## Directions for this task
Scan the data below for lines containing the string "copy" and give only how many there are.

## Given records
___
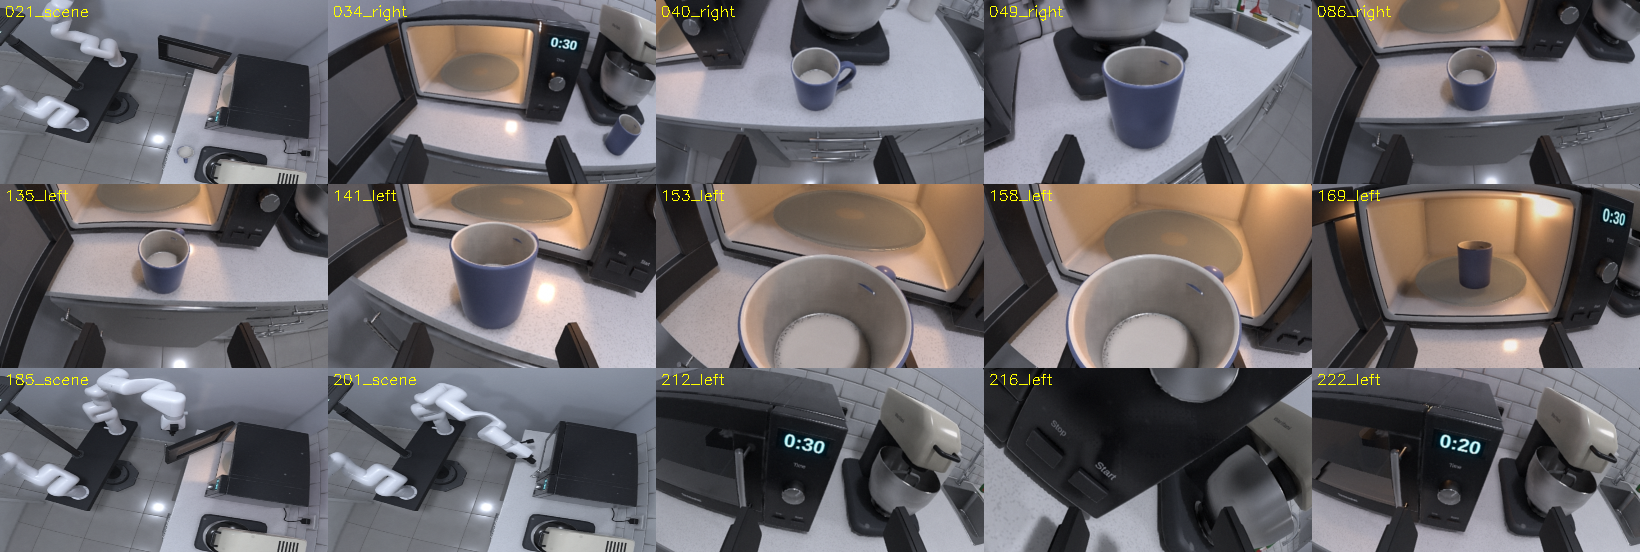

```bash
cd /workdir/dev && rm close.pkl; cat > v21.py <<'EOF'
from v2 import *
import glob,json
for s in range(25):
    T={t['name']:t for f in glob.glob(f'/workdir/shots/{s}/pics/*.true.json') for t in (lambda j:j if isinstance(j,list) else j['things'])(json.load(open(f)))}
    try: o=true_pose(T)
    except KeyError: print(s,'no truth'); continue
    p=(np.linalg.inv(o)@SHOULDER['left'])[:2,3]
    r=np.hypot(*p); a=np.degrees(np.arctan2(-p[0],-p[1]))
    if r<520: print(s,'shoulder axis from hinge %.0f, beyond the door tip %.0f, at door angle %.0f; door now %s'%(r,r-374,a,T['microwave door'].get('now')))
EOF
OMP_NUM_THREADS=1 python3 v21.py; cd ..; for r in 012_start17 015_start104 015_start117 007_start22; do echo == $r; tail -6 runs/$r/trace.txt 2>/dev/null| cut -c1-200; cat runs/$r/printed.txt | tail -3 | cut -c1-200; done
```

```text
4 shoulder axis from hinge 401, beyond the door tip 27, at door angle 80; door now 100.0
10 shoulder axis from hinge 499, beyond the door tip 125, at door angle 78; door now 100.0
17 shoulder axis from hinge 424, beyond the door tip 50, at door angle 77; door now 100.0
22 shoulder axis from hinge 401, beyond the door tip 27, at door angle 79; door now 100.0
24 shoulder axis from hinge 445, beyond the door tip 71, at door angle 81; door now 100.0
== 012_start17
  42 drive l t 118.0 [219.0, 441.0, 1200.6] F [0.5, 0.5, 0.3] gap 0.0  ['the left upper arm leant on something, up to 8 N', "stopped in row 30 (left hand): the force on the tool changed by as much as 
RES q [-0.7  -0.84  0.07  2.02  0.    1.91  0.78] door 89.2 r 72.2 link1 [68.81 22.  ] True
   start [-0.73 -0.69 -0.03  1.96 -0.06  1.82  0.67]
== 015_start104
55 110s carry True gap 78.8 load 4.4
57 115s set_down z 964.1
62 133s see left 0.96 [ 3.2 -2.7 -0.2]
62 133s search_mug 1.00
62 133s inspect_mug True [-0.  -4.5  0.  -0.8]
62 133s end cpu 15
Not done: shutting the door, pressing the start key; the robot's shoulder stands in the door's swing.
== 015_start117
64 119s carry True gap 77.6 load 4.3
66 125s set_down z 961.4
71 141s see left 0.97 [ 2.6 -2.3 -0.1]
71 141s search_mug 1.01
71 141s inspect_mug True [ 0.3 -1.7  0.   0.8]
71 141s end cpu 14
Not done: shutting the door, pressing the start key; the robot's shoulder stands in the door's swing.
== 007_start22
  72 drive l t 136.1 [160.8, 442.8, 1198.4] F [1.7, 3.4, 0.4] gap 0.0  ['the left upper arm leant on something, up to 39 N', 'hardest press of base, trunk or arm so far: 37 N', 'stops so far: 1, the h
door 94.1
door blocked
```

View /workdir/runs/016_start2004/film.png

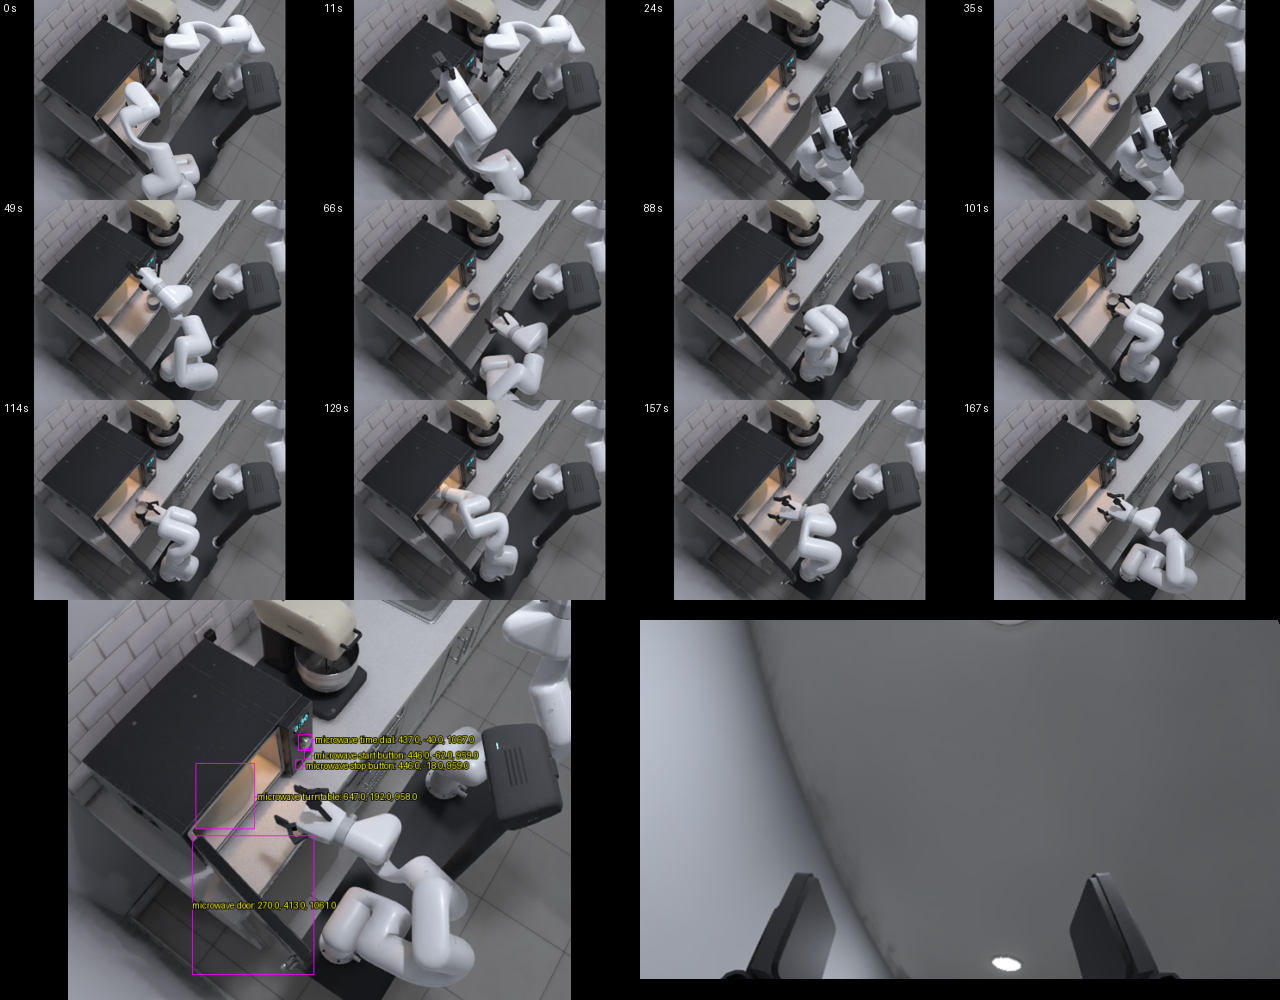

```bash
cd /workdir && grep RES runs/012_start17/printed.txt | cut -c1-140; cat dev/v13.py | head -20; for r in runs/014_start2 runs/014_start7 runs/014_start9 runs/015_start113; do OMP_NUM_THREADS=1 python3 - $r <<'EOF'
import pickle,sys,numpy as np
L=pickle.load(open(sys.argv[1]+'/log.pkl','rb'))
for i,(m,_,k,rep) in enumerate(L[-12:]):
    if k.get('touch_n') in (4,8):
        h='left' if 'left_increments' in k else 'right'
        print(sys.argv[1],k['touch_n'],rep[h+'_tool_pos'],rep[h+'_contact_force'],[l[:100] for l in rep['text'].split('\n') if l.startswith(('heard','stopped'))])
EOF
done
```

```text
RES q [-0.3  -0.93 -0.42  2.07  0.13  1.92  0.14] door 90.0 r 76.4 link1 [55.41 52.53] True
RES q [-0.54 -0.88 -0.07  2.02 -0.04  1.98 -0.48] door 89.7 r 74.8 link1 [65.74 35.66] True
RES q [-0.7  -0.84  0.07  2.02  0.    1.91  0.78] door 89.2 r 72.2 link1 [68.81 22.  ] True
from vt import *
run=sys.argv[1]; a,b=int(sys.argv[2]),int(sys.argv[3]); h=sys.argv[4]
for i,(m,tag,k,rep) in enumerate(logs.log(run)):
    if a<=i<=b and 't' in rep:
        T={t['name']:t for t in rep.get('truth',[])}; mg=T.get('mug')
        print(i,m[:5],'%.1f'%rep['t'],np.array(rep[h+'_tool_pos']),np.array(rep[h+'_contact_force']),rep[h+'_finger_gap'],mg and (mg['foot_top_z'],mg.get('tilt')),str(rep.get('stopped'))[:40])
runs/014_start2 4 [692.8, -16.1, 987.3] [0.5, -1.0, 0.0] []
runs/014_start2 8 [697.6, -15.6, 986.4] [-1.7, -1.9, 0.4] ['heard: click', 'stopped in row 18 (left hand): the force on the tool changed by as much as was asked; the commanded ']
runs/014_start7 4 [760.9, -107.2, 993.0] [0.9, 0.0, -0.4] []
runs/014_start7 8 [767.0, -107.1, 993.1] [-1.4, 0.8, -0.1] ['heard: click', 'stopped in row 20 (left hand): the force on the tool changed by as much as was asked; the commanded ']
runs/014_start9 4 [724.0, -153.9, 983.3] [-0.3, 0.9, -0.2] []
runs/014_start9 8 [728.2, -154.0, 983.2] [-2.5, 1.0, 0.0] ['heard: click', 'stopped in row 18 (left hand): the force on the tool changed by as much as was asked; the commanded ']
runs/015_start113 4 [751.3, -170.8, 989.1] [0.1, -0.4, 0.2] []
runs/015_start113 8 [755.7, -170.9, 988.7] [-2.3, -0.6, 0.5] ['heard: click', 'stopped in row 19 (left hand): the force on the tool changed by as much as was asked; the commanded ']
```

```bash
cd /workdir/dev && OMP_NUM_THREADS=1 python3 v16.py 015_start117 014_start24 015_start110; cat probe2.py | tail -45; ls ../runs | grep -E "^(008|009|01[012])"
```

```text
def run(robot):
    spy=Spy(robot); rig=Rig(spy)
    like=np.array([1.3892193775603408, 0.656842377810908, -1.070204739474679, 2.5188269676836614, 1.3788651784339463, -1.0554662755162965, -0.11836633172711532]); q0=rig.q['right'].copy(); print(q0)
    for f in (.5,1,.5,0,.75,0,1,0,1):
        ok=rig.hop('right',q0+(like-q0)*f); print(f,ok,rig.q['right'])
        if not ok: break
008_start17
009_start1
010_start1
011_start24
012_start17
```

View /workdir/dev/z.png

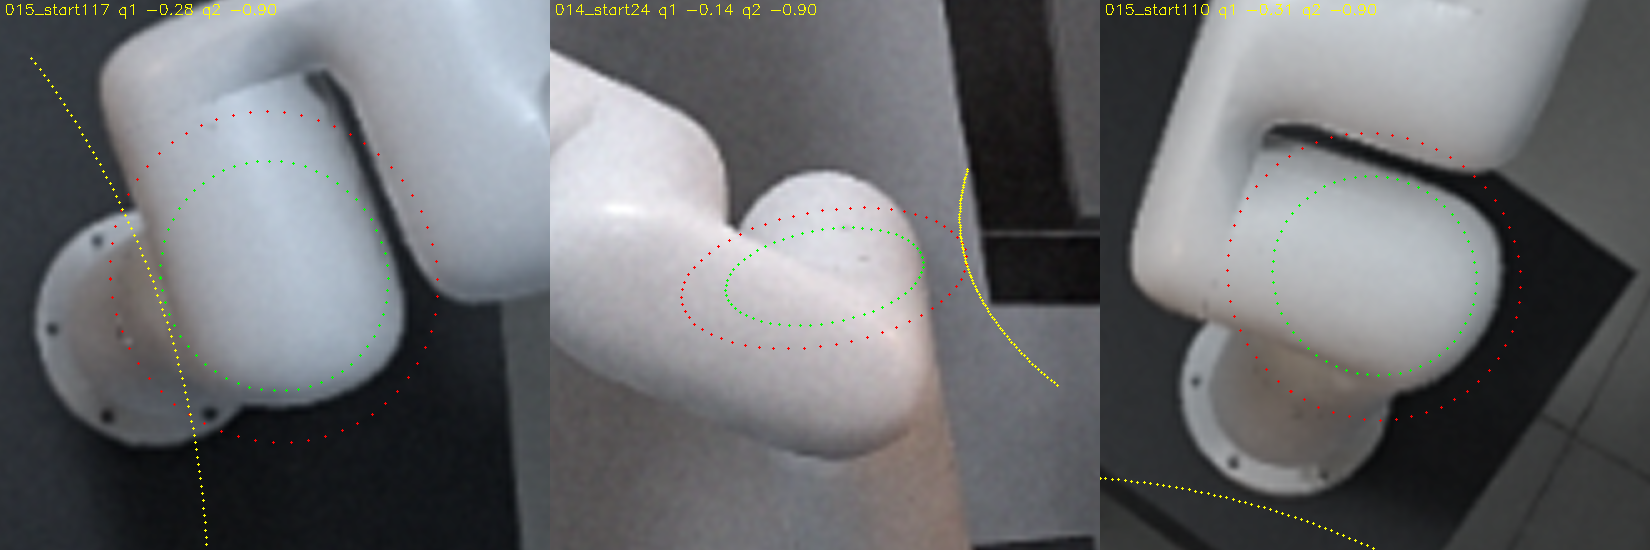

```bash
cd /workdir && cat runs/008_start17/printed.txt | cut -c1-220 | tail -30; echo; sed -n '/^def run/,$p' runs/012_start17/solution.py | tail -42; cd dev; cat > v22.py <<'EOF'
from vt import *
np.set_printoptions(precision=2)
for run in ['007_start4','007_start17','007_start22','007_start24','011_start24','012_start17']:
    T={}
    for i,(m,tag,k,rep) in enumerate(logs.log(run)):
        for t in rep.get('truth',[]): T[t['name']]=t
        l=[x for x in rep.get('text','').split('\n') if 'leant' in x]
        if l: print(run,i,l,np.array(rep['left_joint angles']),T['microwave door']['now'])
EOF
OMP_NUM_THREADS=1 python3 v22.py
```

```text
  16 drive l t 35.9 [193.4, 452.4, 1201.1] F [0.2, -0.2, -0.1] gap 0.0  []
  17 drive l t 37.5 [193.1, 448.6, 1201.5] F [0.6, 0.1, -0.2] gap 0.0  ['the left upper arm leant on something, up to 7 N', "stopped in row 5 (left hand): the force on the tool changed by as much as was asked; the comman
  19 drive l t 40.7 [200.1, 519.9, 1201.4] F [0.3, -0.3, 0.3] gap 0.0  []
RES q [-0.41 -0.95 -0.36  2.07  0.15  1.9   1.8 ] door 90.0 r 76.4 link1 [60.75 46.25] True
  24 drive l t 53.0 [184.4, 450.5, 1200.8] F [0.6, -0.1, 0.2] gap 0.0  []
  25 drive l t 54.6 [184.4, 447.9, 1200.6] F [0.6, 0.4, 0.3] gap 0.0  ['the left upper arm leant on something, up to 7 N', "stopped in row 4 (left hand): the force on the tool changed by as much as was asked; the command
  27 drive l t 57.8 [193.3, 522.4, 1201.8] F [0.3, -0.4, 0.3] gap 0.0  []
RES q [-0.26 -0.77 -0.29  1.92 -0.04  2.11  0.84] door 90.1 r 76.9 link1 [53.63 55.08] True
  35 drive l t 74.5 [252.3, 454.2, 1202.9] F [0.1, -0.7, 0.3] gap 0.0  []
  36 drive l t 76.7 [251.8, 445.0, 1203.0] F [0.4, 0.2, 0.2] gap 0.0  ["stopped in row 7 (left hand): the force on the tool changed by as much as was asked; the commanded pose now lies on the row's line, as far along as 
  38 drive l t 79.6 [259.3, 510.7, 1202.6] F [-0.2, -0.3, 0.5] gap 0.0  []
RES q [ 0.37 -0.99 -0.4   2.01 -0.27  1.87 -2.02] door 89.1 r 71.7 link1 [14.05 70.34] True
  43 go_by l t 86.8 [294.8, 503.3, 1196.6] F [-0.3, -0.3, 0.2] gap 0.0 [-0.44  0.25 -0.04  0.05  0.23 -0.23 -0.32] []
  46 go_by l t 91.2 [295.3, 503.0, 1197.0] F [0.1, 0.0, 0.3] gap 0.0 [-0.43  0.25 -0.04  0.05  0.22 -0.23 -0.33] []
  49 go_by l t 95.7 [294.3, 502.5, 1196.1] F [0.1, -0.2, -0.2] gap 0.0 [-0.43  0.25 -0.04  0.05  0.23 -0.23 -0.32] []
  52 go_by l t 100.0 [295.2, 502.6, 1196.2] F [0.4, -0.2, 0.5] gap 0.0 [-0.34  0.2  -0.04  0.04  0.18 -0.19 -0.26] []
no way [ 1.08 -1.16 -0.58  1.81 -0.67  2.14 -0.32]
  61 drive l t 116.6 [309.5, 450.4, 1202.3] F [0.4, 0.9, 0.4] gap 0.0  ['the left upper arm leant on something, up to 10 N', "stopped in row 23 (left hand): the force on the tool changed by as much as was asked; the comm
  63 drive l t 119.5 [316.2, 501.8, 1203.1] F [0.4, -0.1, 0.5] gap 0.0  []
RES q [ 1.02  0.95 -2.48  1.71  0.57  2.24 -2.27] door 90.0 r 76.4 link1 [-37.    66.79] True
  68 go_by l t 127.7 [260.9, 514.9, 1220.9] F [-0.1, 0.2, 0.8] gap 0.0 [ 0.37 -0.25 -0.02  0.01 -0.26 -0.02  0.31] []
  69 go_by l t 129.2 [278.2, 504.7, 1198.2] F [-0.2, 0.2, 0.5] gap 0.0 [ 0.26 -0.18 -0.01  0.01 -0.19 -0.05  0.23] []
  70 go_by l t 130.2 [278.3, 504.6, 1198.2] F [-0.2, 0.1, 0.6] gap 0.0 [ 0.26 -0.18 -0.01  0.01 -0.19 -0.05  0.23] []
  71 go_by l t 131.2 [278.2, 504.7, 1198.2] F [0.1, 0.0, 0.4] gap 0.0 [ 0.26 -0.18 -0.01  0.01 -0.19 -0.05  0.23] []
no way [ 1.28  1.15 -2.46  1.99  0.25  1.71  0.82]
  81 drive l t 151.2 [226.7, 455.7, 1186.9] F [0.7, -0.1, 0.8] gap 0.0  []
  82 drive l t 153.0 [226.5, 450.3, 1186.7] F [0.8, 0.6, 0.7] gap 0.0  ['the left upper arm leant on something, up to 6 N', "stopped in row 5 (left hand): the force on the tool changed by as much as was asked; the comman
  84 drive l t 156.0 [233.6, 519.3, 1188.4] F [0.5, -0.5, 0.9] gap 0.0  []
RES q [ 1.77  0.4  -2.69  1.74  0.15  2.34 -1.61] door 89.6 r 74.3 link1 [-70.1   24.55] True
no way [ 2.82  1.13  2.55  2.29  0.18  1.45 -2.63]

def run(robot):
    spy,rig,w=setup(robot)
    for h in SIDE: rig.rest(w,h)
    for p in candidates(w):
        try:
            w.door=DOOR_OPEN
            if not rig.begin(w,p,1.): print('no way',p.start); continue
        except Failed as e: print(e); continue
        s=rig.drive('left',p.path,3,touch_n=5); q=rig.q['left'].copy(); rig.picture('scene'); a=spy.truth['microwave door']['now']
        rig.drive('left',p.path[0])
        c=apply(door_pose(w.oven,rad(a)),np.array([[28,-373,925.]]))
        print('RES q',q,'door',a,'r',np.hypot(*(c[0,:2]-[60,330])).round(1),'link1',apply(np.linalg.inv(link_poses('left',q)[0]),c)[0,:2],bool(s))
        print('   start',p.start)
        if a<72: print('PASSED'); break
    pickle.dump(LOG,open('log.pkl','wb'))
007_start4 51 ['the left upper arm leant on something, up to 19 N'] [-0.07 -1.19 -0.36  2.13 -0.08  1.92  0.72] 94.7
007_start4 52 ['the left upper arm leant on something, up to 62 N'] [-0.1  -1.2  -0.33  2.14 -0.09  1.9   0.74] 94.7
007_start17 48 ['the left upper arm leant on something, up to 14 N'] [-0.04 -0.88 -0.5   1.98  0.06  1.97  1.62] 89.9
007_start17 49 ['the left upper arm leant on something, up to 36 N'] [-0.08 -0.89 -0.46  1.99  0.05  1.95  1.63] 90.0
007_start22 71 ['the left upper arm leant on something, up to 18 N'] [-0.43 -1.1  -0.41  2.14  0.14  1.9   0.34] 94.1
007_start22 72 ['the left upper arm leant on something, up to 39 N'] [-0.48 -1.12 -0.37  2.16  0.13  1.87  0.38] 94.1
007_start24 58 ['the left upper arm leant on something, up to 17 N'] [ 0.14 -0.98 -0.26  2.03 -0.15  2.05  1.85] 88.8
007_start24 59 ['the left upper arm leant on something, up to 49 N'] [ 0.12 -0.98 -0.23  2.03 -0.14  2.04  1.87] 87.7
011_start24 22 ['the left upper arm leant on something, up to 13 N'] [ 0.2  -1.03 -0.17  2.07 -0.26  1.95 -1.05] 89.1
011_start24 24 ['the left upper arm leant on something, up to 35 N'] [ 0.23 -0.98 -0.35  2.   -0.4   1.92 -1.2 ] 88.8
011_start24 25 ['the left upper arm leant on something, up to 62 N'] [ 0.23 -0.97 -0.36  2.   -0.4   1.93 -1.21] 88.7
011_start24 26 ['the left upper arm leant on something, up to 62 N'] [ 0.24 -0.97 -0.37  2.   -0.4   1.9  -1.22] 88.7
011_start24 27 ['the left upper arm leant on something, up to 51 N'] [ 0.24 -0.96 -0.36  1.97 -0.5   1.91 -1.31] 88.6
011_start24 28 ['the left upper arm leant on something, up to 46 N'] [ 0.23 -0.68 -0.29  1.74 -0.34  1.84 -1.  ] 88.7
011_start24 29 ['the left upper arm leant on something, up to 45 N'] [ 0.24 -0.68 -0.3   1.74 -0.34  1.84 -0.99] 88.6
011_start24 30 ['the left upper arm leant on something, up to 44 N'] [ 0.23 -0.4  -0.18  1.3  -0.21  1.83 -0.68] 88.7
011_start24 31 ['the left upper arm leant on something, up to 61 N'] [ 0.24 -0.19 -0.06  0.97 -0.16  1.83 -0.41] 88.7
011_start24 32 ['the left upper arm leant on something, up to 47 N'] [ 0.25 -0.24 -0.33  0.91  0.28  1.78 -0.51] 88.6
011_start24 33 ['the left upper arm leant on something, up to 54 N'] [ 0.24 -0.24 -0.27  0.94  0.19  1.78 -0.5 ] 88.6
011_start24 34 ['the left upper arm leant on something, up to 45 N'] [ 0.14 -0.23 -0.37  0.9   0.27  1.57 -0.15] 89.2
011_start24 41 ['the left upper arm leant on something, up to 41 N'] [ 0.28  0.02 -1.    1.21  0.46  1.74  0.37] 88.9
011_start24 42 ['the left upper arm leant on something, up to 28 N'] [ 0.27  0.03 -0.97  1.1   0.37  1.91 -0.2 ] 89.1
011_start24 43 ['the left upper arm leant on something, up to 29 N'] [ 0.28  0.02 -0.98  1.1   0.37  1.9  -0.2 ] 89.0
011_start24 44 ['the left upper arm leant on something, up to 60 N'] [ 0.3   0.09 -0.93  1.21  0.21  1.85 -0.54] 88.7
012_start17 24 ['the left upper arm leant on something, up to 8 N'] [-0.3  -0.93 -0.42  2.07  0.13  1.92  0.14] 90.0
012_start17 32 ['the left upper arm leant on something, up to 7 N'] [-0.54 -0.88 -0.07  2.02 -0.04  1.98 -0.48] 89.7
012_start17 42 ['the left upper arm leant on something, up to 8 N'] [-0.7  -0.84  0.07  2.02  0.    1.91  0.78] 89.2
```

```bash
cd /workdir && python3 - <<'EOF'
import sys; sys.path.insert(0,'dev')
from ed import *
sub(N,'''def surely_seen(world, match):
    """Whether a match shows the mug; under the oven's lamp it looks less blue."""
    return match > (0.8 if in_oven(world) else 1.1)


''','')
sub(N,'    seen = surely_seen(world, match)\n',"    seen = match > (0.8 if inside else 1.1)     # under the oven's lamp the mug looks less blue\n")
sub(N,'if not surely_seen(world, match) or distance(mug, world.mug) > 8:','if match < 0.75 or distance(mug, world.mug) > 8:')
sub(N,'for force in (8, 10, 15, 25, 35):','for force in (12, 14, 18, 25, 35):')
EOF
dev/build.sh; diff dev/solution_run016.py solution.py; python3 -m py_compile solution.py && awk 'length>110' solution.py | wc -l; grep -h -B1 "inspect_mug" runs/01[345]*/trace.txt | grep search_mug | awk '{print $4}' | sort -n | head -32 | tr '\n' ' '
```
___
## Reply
2